Date of Award

2-2016

Degree Type

Dissertation

Degree Name

Doctor of Philosophy (PhD)

Department

Statistics

First Advisor

Hyonho Chun

Second Advisor

Olga Vitek

Committee Chair

Hyonho Chun

Committee Co-Chair

Olga Vitek

Committee Member 1

Bruce A. Chun

Committee Member 2

Yu Michael Zhu

Abstract

Quantitative mass spectrometry (MS)-based proteomics is an indispensable technology for biological and clinical research. As the proteomics field grows, MS-based proteomic workflows are becoming more complex and diverse. The accuracy and the throughput of the MS measurements and of the signal processing tools dramatically increased. However, many existing statistical tools and workflows have not followed the technological development. Therefore, there is a need for flexible statistical tools, which reflect diverse and complex workflows, are computationally efficient for large datasets, and maximize the reproducibility of the results.
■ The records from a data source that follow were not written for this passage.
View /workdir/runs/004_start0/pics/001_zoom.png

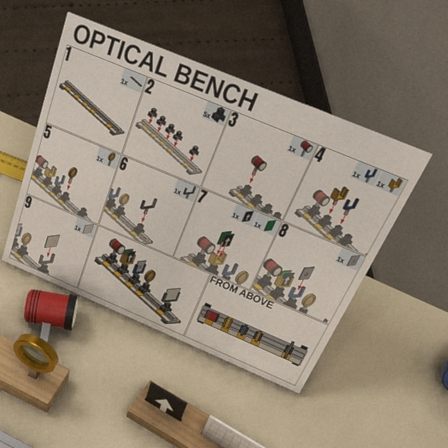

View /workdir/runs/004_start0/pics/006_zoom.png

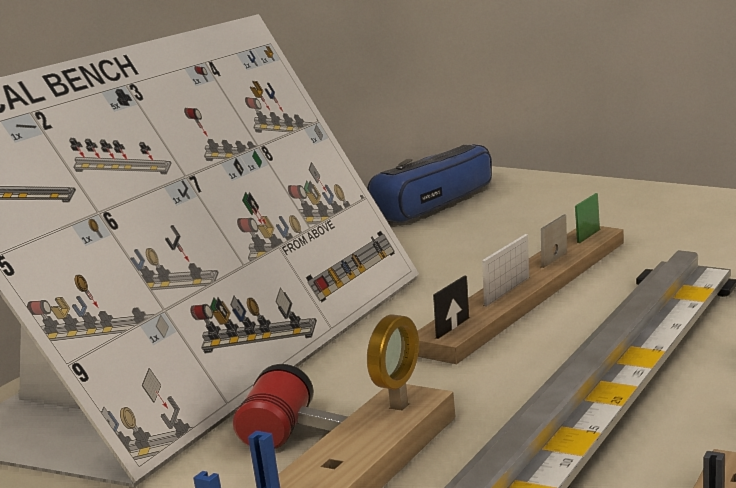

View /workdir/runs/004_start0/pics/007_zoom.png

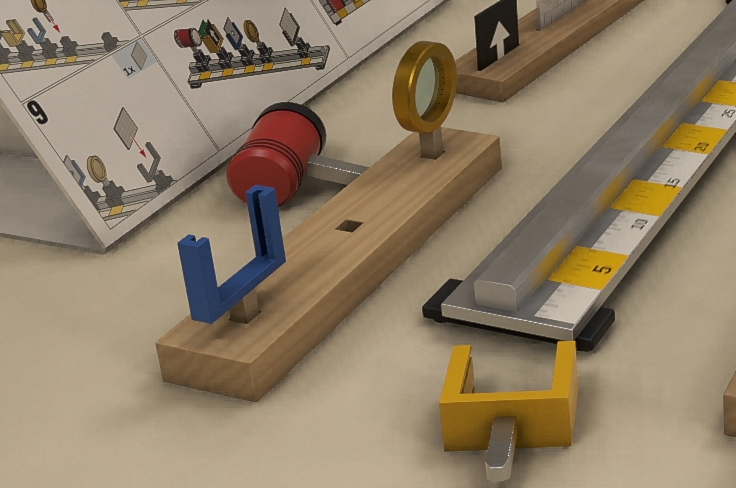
We propose a family of linear mixed effects models, and a split-plot view of the experimental design, that represent measurements from quantitative mass spectrometry-based proteomics. The whole plot part of the design reflects the structure of the biological variation of the experiment, such as case-control design, paired design, or time-course design. The subplot part of the design reflects the structure of the technological variation, such as fragmentation patterns, labeling strategy, and presence of multiple peptides per protein. We propose an estimation procedure that separately estimates the parameters of the subplot and the whole plot parts of the design, to maximize the flexibility of the model, increase the speed of the analysis, and facilitate the interpretation.

The proposed modeling framework was validated using 9 controlled mixtures and 10 experimental datasets from targeted Selected Reaction Monitoring (SRM), Data-Dependent Acquisition (DDA or shotgun), and Data-Independent Acquisition (DIA or SWATH-MS), where signals were extracted with multiple signal processing tools. We implemented the proposed method in the software package MSstats, which checks the correctness of the user input, recognizes arbitrary complex experimental design, visualizes the data and performs statistical modeling and inference. It is interoperable with other existing computational tools such as Skyline.